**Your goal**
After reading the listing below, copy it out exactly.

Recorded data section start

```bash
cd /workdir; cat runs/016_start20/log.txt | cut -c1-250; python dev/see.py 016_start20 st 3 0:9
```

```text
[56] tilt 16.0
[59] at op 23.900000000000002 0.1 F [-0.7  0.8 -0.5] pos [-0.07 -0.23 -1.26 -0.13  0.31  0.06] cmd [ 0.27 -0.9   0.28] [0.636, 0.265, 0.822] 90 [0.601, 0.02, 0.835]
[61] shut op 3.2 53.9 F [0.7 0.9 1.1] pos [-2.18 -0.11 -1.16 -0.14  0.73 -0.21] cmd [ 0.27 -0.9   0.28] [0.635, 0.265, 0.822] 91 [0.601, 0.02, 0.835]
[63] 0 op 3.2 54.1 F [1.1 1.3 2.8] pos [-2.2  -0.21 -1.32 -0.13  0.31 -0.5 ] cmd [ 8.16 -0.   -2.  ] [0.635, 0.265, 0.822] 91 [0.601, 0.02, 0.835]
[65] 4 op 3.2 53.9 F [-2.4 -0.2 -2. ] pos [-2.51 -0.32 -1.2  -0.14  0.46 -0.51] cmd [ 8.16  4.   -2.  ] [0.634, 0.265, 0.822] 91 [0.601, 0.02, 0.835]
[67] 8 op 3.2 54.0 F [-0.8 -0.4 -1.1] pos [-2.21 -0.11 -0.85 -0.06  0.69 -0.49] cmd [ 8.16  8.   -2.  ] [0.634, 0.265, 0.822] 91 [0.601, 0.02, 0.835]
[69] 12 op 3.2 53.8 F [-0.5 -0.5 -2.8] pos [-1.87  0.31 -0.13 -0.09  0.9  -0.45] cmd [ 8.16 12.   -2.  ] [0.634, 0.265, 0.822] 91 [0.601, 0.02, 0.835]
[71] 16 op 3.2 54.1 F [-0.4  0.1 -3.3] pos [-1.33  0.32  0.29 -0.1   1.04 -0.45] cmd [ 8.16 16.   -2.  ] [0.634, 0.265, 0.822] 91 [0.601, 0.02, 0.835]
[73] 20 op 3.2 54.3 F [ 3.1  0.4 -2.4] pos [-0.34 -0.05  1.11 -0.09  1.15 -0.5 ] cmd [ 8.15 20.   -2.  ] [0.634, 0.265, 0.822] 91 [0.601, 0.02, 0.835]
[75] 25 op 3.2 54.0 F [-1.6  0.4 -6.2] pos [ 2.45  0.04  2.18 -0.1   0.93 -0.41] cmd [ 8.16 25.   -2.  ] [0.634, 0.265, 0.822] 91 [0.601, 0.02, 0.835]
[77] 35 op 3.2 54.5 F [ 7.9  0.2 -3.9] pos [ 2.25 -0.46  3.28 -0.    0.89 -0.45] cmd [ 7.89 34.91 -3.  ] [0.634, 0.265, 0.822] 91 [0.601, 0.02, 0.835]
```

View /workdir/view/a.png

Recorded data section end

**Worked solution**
```bash
cd /workdir; cat runs/016_start20/log.txt | cut -c1-250; python dev/see.py 016_start20 st 3 0:9
```

```text
[56] tilt 16.0
[59] at op 23.900000000000002 0.1 F [-0.7  0.8 -0.5] pos [-0.07 -0.23 -1.26 -0.13  0.31  0.06] cmd [ 0.27 -0.9   0.28] [0.636, 0.265, 0.822] 90 [0.601, 0.02, 0.835]
[61] shut op 3.2 53.9 F [0.7 0.9 1.1] pos [-2.18 -0.11 -1.16 -0.14  0.73 -0.21] cmd [ 0.27 -0.9   0.28] [0.635, 0.265, 0.822] 91 [0.601, 0.02, 0.835]
[63] 0 op 3.2 54.1 F [1.1 1.3 2.8] pos [-2.2  -0.21 -1.32 -0.13  0.31 -0.5 ] cmd [ 8.16 -0.   -2.  ] [0.635, 0.265, 0.822] 91 [0.601, 0.02, 0.835]
[65] 4 op 3.2 53.9 F [-2.4 -0.2 -2. ] pos [-2.51 -0.32 -1.2  -0.14  0.46 -0.51] cmd [ 8.16  4.   -2.  ] [0.634, 0.265, 0.822] 91 [0.601, 0.02, 0.835]
[67] 8 op 3.2 54.0 F [-0.8 -0.4 -1.1] pos [-2.21 -0.11 -0.85 -0.06  0.69 -0.49] cmd [ 8.16  8.   -2.  ] [0.634, 0.265, 0.822] 91 [0.601, 0.02, 0.835]
[69] 12 op 3.2 53.8 F [-0.5 -0.5 -2.8] pos [-1.87  0.31 -0.13 -0.09  0.9  -0.45] cmd [ 8.16 12.   -2.  ] [0.634, 0.265, 0.822] 91 [0.601, 0.02, 0.835]
[71] 16 op 3.2 54.1 F [-0.4  0.1 -3.3] pos [-1.33  0.32  0.29 -0.1   1.04 -0.45] cmd [ 8.16 16.   -2.  ] [0.634, 0.265, 0.822] 91 [0.601, 0.02, 0.835]
[73] 20 op 3.2 54.3 F [ 3.1  0.4 -2.4] pos [-0.34 -0.05  1.11 -0.09  1.15 -0.5 ] cmd [ 8.15 20.   -2.  ] [0.634, 0.265, 0.822] 91 [0.601, 0.02, 0.835]
[75] 25 op 3.2 54.0 F [-1.6  0.4 -6.2] pos [ 2.45  0.04  2.18 -0.1   0.93 -0.41] cmd [ 8.16 25.   -2.  ] [0.634, 0.265, 0.822] 91 [0.601, 0.02, 0.835]
[77] 35 op 3.2 54.5 F [ 7.9  0.2 -3.9] pos [ 2.25 -0.46  3.28 -0.    0.89 -0.45] cmd [ 7.89 34.91 -3.  ] [0.634, 0.265, 0.822] 91 [0.601, 0.02, 0.835]
```

View /workdir/view/a.png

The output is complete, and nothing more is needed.